Am 16.02.2010 um 15:08 schrieb Gordon Sim:
> On 02/15/2010 05:52 PM, Cajus Pollmeier wrote:
>> Hmm. Looks like the specs declare an user-id in the message-properties. The
>> python docs don't tell me much about session.message_properties() and
>> possible methods.
>>
>> Is there a way to get it?
>
> You can get information on the various properties using pythons help
> mechanism and an interactive python session. (import qpid.session, then
> help(qpid.session.Session)). That will include information on the methods and
> properties available (most of the text is taken from the amqp xml spec).
>
> msg.get("message_properties").userid lets you get at the userid (I believe
> msg["message_properties"].userid would do the same.
>
> Btw, you may also want to look at the higher level api in qpid.messaging. It
> aims to abstract a lot of the protocol details making it easier to use and
> more future proof.
>
>>
>> Am 15.02.2010 um 10:55 schrieb Cajus Pollmeier:
>>
>>> Hi,
>>>
>>> sorry for the badly chosen subject - I'm new to the world of amqp/qpid and
>>> I'm playing with the python stuff in the moment. While digging around, I
>>> ran into a couple of questions:
>>>
>>> The python examples offer a .body element for messages, where I can get the
>>> message body. How can I find out which SASL user sent the message?
>>>
>>> Alternatively: for qpid, there's an ACL module.
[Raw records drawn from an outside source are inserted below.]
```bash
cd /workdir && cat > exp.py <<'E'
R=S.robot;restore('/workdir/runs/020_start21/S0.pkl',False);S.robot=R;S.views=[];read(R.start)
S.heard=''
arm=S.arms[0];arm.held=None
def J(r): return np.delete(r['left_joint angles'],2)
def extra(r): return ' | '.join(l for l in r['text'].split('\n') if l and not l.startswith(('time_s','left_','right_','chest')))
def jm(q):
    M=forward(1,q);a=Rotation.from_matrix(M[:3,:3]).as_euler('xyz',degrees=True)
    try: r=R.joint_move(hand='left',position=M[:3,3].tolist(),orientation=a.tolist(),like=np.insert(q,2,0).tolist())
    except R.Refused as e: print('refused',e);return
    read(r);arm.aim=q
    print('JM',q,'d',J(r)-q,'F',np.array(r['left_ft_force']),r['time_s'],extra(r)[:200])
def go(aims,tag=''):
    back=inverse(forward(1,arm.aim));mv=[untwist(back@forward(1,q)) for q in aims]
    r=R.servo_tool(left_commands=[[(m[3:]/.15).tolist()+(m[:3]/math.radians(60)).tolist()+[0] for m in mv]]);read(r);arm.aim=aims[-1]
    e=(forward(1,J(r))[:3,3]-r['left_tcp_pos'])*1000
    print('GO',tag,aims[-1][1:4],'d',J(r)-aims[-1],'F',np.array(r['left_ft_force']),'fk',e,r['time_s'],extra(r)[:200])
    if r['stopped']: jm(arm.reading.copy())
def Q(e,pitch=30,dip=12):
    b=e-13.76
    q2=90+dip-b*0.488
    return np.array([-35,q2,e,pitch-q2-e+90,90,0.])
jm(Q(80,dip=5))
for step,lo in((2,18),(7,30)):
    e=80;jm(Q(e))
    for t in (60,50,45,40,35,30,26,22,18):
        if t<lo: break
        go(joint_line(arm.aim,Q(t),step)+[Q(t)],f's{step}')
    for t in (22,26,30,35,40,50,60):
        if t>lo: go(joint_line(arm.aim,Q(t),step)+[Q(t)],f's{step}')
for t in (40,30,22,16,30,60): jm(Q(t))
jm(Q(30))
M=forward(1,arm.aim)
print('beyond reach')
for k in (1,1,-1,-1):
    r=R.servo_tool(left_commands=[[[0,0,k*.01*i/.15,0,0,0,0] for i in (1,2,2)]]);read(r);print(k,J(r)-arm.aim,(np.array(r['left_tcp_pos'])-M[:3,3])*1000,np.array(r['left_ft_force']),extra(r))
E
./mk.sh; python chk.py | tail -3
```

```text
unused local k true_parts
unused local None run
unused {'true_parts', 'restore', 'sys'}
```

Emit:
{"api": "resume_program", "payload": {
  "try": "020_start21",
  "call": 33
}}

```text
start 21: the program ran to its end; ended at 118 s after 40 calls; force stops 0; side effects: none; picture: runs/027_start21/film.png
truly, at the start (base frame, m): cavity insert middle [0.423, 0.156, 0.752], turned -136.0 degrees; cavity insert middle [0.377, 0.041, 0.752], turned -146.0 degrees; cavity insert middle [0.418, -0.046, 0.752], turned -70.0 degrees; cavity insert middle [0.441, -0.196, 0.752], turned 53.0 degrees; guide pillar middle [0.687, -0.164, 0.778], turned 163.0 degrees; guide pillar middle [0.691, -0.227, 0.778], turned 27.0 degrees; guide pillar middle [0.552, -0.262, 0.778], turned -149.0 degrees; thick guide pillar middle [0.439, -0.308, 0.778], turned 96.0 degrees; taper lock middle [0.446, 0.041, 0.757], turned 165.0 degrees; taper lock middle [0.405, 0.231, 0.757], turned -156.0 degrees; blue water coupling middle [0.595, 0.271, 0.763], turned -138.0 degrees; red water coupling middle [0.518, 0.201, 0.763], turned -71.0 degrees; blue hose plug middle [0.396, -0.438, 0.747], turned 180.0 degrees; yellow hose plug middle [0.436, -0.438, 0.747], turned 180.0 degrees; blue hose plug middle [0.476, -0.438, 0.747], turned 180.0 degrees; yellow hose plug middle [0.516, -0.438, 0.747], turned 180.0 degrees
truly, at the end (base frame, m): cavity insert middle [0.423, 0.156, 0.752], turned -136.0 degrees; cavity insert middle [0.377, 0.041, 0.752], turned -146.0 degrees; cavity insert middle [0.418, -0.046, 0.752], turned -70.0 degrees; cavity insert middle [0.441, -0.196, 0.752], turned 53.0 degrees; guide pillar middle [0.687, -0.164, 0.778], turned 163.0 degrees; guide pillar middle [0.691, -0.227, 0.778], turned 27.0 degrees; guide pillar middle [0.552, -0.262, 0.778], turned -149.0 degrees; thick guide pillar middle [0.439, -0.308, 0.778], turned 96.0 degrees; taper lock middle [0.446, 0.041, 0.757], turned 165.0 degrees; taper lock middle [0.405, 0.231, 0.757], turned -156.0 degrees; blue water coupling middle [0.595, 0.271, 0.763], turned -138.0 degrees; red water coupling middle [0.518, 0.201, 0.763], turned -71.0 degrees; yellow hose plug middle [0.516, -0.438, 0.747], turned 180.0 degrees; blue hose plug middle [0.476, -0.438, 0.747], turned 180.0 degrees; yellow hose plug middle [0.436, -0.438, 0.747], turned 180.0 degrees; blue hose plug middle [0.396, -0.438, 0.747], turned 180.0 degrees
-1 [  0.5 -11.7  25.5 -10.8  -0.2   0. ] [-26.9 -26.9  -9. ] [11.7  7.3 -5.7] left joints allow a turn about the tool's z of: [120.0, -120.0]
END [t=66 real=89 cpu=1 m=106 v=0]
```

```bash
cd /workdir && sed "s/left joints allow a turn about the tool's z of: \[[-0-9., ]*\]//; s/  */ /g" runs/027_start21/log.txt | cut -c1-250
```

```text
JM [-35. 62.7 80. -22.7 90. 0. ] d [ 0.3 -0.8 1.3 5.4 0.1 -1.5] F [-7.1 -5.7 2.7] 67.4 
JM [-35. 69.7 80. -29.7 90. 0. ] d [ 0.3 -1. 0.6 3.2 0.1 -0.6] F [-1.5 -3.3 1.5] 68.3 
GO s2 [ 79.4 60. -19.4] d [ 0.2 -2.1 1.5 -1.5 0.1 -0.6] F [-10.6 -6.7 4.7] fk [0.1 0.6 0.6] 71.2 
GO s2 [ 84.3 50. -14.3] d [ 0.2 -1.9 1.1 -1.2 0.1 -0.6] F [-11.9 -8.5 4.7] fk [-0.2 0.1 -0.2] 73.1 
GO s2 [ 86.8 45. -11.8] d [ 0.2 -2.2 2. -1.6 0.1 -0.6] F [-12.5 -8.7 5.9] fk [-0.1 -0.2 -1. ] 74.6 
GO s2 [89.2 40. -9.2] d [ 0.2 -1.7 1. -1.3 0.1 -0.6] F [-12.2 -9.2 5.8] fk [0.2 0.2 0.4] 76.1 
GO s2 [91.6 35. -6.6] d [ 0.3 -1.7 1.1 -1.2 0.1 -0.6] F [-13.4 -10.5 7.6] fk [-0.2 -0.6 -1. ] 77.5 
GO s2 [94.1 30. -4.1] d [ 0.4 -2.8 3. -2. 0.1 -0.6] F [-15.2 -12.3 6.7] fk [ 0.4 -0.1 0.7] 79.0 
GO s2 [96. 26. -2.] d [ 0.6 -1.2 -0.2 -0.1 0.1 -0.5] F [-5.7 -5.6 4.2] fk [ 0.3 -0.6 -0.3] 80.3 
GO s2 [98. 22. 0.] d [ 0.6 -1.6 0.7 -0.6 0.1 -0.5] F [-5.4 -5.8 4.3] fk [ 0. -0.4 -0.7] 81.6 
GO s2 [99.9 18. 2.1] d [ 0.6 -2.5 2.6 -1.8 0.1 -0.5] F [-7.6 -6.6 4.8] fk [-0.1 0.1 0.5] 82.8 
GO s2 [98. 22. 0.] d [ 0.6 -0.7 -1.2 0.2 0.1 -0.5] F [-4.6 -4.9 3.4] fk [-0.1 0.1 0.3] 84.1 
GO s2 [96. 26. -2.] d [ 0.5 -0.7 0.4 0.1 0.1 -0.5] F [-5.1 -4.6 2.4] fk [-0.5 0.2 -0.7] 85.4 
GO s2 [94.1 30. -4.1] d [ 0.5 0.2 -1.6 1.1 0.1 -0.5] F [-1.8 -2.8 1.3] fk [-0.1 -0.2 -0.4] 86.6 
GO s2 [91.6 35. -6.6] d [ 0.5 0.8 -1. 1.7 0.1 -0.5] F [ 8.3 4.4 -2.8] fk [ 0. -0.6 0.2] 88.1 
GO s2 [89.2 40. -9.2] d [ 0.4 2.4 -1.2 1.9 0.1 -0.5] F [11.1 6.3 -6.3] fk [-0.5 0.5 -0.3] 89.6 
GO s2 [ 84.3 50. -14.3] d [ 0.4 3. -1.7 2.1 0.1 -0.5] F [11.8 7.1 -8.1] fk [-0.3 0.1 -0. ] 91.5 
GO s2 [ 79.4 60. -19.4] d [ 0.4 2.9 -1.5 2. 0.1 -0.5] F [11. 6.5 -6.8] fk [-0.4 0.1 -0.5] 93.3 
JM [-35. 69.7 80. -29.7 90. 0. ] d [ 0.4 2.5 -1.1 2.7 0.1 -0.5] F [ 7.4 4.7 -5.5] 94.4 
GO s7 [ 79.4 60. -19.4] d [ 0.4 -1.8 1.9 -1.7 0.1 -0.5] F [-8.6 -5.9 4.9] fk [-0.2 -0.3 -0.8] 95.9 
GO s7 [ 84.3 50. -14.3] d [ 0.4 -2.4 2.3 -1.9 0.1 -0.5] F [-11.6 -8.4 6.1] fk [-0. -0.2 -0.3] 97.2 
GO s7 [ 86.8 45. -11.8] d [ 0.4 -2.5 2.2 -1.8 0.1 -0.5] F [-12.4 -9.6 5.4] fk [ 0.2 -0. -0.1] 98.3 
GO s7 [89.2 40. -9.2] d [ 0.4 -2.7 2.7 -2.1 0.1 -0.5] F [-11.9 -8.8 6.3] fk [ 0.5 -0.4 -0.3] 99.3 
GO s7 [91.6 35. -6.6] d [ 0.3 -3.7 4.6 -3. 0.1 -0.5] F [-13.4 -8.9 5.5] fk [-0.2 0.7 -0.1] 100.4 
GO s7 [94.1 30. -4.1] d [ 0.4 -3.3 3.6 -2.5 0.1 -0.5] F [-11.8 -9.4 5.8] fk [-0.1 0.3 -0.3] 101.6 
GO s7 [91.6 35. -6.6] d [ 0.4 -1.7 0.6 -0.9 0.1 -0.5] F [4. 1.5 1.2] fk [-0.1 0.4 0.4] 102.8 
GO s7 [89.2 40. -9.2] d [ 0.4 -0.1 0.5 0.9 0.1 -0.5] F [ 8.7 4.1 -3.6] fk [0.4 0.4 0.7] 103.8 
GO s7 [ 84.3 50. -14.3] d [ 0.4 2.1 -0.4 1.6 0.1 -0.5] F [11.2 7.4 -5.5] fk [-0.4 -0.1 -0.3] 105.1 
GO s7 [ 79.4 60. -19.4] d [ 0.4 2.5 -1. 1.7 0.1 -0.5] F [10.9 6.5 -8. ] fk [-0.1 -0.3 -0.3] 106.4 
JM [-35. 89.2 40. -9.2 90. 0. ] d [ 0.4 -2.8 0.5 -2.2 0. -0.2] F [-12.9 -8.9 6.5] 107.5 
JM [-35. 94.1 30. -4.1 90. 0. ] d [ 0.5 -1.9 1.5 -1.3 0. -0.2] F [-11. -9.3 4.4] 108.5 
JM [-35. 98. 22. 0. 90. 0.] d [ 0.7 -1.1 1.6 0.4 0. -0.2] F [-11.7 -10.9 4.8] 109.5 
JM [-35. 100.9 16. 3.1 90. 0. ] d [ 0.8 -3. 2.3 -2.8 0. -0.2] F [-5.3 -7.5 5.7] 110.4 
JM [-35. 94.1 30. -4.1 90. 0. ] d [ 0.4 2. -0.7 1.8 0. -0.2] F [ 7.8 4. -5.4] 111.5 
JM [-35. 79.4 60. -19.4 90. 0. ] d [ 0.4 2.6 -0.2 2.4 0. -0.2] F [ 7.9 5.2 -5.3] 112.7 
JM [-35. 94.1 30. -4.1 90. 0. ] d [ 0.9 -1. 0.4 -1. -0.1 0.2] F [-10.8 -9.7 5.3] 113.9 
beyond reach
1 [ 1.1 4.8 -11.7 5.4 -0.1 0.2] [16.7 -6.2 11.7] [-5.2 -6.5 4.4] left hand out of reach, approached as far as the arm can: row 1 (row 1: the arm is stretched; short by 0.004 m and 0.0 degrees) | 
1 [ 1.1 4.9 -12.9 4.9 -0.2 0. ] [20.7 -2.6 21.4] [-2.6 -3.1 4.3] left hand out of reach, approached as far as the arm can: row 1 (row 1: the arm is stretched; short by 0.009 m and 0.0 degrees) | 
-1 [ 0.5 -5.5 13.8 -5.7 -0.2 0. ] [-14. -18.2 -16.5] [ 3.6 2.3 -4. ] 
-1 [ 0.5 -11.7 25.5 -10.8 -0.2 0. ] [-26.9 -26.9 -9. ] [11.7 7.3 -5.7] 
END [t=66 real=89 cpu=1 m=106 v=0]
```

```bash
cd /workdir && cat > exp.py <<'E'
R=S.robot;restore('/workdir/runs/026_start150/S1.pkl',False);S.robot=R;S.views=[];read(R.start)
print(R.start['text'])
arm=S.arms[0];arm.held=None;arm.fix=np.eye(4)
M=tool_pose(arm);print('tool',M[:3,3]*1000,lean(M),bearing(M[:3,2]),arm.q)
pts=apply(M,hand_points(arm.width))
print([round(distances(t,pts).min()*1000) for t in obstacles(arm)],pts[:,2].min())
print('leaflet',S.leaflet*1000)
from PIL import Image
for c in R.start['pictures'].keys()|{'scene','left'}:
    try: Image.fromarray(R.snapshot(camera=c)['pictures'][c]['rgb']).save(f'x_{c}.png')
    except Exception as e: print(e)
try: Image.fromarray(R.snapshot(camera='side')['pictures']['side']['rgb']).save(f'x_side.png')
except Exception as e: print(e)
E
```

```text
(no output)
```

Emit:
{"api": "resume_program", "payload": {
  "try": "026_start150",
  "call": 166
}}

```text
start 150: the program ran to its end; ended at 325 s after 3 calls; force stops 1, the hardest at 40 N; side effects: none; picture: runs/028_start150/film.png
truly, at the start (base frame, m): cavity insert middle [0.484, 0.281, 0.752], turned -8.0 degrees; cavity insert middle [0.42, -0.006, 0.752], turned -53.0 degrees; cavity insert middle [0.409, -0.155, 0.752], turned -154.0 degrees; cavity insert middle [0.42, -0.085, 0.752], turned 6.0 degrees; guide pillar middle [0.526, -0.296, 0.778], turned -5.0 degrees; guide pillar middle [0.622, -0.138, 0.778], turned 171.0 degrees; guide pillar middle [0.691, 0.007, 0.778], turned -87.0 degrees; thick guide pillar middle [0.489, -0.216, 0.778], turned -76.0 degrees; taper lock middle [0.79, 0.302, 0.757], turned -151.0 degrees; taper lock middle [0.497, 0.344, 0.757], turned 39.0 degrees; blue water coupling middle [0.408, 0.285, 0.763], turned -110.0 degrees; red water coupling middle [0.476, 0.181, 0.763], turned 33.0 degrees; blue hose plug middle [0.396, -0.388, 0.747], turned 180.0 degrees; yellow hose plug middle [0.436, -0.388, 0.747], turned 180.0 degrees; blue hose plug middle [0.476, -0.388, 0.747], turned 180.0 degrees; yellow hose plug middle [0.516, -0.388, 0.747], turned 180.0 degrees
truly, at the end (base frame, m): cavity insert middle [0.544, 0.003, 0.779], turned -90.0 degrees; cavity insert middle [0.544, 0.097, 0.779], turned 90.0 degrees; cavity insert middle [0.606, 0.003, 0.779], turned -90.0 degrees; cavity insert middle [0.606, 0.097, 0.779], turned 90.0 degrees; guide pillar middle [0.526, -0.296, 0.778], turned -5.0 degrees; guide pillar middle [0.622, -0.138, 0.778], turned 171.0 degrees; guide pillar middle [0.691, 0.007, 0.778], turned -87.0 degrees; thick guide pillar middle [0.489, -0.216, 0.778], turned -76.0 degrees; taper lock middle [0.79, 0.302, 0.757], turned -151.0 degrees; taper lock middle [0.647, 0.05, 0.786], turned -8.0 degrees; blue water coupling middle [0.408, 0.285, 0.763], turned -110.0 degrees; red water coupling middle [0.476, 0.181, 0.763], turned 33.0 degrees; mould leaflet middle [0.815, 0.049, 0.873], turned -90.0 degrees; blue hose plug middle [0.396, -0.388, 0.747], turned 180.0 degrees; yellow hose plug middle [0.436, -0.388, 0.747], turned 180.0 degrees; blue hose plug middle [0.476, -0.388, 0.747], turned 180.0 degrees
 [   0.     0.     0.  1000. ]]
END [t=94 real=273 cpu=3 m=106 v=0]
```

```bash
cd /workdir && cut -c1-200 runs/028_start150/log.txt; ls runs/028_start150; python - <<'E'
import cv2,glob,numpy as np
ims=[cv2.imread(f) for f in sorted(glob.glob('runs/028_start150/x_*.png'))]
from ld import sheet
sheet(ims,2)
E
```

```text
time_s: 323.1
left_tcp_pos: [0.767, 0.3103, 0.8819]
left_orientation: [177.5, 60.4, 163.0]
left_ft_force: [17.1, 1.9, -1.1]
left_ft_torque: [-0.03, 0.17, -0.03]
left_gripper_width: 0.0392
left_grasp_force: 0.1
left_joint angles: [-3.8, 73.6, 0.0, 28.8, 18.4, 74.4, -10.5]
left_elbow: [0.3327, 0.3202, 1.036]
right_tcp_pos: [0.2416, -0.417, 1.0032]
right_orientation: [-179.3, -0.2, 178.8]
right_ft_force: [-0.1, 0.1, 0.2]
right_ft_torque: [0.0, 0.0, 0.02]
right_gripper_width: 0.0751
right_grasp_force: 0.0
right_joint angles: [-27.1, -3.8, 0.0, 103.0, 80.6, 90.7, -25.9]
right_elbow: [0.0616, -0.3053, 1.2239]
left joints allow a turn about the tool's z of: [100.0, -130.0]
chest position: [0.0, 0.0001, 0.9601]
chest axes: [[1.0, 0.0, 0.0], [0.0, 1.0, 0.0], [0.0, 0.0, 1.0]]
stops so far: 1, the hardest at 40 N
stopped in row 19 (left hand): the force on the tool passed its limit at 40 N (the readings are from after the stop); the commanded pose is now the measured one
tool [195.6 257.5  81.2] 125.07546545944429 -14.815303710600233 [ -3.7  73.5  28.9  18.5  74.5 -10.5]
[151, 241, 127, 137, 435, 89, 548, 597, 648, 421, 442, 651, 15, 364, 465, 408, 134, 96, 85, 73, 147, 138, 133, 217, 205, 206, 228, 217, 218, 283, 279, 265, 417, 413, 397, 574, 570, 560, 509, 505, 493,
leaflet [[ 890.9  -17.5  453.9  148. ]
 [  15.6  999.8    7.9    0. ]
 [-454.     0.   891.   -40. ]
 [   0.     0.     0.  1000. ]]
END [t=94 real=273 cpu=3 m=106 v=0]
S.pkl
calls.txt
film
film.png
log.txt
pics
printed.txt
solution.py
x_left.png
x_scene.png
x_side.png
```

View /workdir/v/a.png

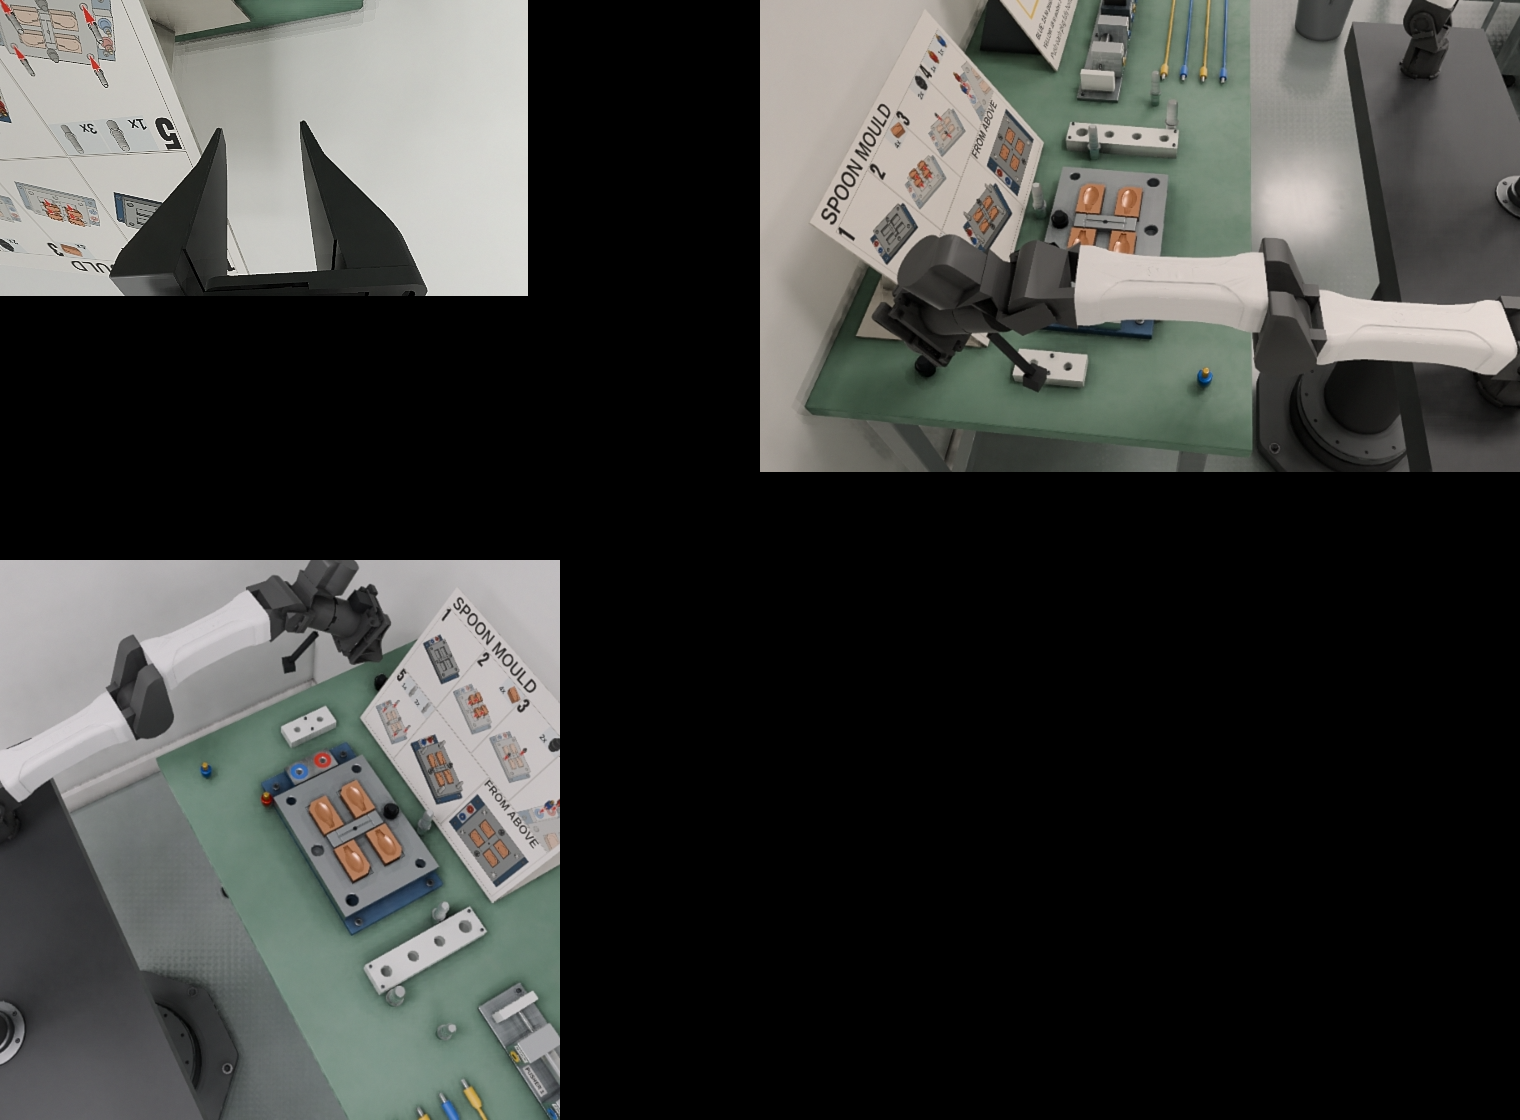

I'm authenticating against
>>> LDAP and I'd like to use dynamic groups in order to define ACLs depending
>>> on a small number of groups. In my case, I'd like to store groups inside of
>>> my LDAP tree and not statically defined in my qpid policy file. Is it
>>> possible to get this kind of behavior without creating an additional ACL
>>> module?
>>>
>>> And one python thingie: what would be the preferred way to use a python
>>> library inside a threaded environment? I've seen that there's a twisted
>>> integrated non qpid library for that, but I can't get it up and running
>>> with qpid.
>>>
>>> Thanks,
>>> Cajus
>>> ---------------------------------------------------------------------
>>> Apache Qpid - AMQP Messaging Implementation
>>> Project: http://qpid.apache.org
>>> Use/Interact: mailto:[email protected]
>>>
>>
>>
>> ---------------------------------------------------------------------
>> Apache Qpid - AMQP Messaging Implementation
>> Project: http://qpid.apache.org
>> Use/Interact: mailto:[email protected]
>>
>
>
> ---------------------------------------------------------------------
> Apache Qpid - AMQP Messaging Implementation
> Project: http://qpid.apache.org
> Use/Interact: mailto:[email protected]
>
---------------------------------------------------------------------
Apache Qpid - AMQP Messaging Implementation
Project: http://qpid.apache.org
Use/Interact: mailto:[email protected]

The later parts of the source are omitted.